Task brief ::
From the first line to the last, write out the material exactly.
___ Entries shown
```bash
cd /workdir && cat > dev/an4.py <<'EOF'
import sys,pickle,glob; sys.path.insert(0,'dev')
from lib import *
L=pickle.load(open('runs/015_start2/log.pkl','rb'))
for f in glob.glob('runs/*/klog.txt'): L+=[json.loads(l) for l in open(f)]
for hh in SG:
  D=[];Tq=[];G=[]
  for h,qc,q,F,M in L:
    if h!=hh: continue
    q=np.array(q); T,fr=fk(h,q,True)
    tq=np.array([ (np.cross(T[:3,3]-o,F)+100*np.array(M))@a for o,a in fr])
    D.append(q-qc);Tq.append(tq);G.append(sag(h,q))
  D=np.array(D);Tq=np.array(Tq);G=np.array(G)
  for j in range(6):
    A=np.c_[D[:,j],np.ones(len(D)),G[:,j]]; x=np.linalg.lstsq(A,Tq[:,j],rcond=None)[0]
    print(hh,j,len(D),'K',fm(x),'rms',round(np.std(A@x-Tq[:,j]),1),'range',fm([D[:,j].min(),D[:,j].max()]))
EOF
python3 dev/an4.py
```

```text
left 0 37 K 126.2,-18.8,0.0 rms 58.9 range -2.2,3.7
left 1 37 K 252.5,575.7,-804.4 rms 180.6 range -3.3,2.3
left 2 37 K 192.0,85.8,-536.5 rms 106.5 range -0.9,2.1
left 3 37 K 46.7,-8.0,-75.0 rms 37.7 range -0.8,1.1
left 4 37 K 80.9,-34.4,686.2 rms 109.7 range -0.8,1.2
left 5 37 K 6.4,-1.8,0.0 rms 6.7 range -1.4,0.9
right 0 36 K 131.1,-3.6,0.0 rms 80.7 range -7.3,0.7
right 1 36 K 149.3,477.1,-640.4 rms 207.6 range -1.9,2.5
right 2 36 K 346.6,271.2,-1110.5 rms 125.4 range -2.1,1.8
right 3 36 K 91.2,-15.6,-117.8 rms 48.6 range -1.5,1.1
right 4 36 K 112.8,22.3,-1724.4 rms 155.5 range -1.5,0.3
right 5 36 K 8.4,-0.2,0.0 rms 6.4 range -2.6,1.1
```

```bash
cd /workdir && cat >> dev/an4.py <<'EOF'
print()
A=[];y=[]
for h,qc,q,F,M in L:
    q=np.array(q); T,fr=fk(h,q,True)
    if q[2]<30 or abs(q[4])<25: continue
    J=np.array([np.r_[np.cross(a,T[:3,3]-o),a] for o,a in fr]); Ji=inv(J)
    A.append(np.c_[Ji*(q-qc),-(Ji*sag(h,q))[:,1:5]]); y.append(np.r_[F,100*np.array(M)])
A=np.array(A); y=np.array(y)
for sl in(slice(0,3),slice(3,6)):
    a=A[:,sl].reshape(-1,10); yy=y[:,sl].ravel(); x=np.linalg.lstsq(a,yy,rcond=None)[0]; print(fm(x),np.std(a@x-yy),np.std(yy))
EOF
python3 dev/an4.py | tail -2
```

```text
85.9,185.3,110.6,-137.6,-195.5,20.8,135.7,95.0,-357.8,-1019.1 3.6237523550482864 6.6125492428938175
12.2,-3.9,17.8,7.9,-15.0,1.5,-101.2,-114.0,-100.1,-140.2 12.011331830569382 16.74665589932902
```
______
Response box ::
```bash
cd /workdir && cat > dev/an4.py <<'EOF'
import sys,pickle,glob; sys.path.insert(0,'dev')
from lib import *
L=pickle.load(open('runs/015_start2/log.pkl','rb'))
for f in glob.glob('runs/*/klog.txt'): L+=[json.loads(l) for l in open(f)]
for hh in SG:
  D=[];Tq=[];G=[]
  for h,qc,q,F,M in L:
    if h!=hh: continue
    q=np.array(q); T,fr=fk(h,q,True)
    tq=np.array([ (np.cross(T[:3,3]-o,F)+100*np.array(M))@a for o,a in fr])
    D.append(q-qc);Tq.append(tq);G.append(sag(h,q))
  D=np.array(D);Tq=np.array(Tq);G=np.array(G)
  for j in range(6):
    A=np.c_[D[:,j],np.ones(len(D)),G[:,j]]; x=np.linalg.lstsq(A,Tq[:,j],rcond=None)[0]
    print(hh,j,len(D),'K',fm(x),'rms',round(np.std(A@x-Tq[:,j]),1),'range',fm([D[:,j].min(),D[:,j].max()]))
EOF
python3 dev/an4.py
```

```text
left 0 37 K 126.2,-18.8,0.0 rms 58.9 range -2.2,3.7
left 1 37 K 252.5,575.7,-804.4 rms 180.6 range -3.3,2.3
left 2 37 K 192.0,85.8,-536.5 rms 106.5 range -0.9,2.1
left 3 37 K 46.7,-8.0,-75.0 rms 37.7 range -0.8,1.1
left 4 37 K 80.9,-34.4,686.2 rms 109.7 range -0.8,1.2
left 5 37 K 6.4,-1.8,0.0 rms 6.7 range -1.4,0.9
right 0 36 K 131.1,-3.6,0.0 rms 80.7 range -7.3,0.7
right 1 36 K 149.3,477.1,-640.4 rms 207.6 range -1.9,2.5
right 2 36 K 346.6,271.2,-1110.5 rms 125.4 range -2.1,1.8
right 3 36 K 91.2,-15.6,-117.8 rms 48.6 range -1.5,1.1
right 4 36 K 112.8,22.3,-1724.4 rms 155.5 range -1.5,0.3
right 5 36 K 8.4,-0.2,0.0 rms 6.4 range -2.6,1.1
```

```bash
cd /workdir && cat >> dev/an4.py <<'EOF'
print()
A=[];y=[]
for h,qc,q,F,M in L:
    q=np.array(q); T,fr=fk(h,q,True)
    if q[2]<30 or abs(q[4])<25: continue
    J=np.array([np.r_[np.cross(a,T[:3,3]-o),a] for o,a in fr]); Ji=inv(J)
    A.append(np.c_[Ji*(q-qc),-(Ji*sag(h,q))[:,1:5]]); y.append(np.r_[F,100*np.array(M)])
A=np.array(A); y=np.array(y)
for sl in(slice(0,3),slice(3,6)):
    a=A[:,sl].reshape(-1,10); yy=y[:,sl].ravel(); x=np.linalg.lstsq(a,yy,rcond=None)[0]; print(fm(x),np.std(a@x-yy),np.std(yy))
EOF
python3 dev/an4.py | tail -2
```

```text
85.9,185.3,110.6,-137.6,-195.5,20.8,135.7,95.0,-357.8,-1019.1 3.6237523550482864 6.6125492428938175
12.2,-3.9,17.8,7.9,-15.0,1.5,-101.2,-114.0,-100.1,-140.2 12.011331830569382 16.74665589932902
```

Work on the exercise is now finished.